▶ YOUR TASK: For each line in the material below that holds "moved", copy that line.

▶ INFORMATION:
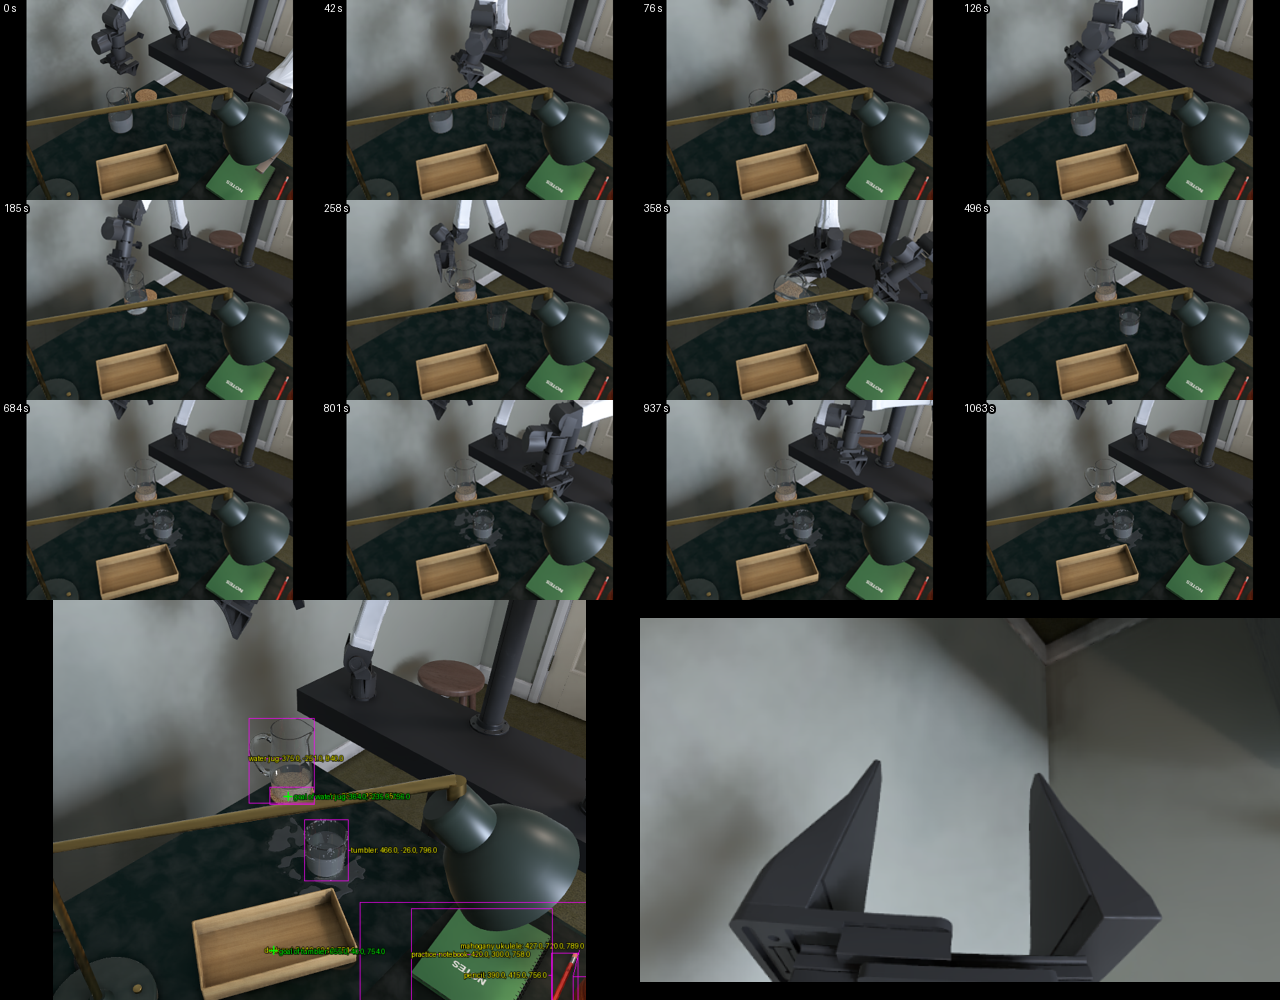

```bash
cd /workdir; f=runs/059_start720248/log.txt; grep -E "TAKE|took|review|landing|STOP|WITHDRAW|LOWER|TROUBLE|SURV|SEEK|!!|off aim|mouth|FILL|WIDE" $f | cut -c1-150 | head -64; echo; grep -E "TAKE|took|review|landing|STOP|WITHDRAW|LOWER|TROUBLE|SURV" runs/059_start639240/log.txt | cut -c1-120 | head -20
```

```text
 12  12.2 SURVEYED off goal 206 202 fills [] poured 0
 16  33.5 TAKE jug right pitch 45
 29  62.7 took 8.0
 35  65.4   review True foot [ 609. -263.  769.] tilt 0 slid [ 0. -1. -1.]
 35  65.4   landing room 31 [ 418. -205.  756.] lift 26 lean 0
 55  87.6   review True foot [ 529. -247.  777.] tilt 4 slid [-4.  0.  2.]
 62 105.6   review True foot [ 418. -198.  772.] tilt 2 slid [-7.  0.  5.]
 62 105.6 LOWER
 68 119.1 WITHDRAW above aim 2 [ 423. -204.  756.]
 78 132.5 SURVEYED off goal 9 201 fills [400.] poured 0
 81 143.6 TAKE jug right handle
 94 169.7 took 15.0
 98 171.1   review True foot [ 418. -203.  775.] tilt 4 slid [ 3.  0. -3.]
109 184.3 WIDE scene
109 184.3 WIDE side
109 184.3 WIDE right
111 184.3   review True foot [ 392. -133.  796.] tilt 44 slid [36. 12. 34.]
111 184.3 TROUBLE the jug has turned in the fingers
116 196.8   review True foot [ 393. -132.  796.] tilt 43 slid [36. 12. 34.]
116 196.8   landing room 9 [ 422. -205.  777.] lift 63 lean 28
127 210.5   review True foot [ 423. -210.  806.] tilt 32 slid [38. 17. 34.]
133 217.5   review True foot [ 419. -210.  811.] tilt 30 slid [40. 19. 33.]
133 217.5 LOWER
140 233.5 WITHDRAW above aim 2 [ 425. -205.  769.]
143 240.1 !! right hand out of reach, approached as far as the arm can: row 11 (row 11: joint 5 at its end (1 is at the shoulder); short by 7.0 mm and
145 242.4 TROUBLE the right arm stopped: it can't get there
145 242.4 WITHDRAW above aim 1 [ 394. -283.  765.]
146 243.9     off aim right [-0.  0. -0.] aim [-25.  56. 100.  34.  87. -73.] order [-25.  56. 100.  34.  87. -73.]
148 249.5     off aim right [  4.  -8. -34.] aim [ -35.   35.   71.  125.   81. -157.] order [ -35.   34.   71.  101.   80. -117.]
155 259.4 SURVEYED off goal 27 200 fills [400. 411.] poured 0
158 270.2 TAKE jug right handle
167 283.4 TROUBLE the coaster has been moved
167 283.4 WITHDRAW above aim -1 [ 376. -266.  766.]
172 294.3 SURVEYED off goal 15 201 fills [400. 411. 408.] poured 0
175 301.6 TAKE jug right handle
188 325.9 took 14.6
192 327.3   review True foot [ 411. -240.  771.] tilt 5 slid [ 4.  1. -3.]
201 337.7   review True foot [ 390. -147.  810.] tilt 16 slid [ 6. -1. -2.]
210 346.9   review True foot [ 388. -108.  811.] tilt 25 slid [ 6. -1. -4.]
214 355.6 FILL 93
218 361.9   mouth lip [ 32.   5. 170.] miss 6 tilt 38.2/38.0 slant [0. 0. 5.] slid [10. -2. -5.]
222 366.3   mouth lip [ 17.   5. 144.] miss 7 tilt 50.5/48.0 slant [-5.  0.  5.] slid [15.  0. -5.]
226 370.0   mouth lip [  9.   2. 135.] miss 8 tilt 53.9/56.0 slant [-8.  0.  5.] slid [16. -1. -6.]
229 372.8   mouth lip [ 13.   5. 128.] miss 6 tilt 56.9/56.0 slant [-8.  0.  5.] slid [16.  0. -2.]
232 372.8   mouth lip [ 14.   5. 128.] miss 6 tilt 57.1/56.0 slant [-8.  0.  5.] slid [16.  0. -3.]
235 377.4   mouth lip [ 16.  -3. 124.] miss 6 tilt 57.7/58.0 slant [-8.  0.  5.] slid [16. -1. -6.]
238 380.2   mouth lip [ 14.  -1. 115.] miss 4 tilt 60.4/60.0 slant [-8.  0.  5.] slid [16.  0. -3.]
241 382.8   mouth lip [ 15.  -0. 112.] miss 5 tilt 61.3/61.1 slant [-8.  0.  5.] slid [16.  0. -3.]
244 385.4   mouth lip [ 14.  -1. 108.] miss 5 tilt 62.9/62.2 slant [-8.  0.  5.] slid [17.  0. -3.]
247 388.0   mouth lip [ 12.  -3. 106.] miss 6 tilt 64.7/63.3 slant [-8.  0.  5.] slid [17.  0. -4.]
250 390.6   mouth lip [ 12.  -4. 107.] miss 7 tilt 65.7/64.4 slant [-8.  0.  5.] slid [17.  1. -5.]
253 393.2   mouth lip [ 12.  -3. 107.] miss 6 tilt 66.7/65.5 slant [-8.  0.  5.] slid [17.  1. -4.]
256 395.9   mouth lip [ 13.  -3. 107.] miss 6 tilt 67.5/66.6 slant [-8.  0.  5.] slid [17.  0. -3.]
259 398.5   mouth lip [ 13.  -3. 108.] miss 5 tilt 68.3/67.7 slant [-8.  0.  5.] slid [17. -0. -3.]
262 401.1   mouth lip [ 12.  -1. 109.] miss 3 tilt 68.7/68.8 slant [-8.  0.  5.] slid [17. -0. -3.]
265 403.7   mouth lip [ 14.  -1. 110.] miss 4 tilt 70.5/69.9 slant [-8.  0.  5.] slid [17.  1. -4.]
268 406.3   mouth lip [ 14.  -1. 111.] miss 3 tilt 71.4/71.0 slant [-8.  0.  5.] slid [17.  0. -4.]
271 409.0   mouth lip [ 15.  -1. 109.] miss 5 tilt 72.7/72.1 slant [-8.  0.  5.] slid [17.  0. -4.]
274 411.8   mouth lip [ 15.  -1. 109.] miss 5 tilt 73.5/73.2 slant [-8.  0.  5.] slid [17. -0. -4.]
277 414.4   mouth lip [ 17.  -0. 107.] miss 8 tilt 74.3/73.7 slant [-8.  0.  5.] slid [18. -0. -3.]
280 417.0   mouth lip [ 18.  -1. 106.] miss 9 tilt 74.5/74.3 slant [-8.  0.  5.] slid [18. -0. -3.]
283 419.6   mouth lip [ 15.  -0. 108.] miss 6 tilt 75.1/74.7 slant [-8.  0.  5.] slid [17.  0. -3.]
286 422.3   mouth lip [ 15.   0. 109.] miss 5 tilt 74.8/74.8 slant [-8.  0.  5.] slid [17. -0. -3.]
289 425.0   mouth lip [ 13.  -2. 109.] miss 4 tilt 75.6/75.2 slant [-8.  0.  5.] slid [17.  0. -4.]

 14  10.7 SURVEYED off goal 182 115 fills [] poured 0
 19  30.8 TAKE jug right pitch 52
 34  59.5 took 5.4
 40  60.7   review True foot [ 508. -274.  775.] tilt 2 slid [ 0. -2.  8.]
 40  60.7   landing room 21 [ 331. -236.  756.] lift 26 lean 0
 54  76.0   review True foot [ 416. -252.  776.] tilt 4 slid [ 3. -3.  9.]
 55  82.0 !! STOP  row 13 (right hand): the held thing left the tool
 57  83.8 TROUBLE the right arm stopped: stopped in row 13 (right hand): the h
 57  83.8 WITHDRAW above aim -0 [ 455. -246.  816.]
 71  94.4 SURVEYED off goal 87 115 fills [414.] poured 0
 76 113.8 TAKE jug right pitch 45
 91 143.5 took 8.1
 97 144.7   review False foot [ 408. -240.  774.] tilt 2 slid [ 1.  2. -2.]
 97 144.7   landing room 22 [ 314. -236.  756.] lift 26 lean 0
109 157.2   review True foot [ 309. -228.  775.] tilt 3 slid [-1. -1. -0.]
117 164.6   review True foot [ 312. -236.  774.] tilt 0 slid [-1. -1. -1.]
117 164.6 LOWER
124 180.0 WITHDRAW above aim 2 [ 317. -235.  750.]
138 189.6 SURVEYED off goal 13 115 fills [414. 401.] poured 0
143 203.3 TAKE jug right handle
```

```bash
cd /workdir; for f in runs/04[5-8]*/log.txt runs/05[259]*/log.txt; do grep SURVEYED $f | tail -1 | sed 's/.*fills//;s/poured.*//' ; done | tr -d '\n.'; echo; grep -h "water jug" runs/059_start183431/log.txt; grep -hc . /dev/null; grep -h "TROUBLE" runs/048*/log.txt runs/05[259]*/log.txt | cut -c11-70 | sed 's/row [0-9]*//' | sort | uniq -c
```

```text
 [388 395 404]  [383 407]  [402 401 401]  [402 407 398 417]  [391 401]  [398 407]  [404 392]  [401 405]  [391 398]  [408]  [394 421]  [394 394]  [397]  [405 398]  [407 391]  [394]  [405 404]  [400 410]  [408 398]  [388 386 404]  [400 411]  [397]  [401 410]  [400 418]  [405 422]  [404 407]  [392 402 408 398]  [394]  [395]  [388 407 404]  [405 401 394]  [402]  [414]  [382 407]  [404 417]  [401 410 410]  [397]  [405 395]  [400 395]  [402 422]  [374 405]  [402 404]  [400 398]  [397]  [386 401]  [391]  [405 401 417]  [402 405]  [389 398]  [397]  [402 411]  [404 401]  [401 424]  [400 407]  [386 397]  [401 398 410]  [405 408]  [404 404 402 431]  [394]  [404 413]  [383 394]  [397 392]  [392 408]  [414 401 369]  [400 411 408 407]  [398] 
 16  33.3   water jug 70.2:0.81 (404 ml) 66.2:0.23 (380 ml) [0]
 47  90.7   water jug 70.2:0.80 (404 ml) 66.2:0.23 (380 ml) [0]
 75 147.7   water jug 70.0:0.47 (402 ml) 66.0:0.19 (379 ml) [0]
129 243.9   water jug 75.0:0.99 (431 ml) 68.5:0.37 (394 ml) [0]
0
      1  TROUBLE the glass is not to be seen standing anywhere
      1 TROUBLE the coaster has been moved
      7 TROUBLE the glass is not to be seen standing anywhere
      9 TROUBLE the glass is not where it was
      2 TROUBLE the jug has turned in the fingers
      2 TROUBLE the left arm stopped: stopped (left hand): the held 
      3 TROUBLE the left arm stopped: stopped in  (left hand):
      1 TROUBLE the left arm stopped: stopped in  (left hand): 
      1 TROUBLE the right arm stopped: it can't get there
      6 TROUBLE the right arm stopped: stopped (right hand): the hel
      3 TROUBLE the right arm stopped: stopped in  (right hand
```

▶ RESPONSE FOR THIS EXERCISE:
167 283.4 TROUBLE the coaster has been moved
      1 TROUBLE the coaster has been moved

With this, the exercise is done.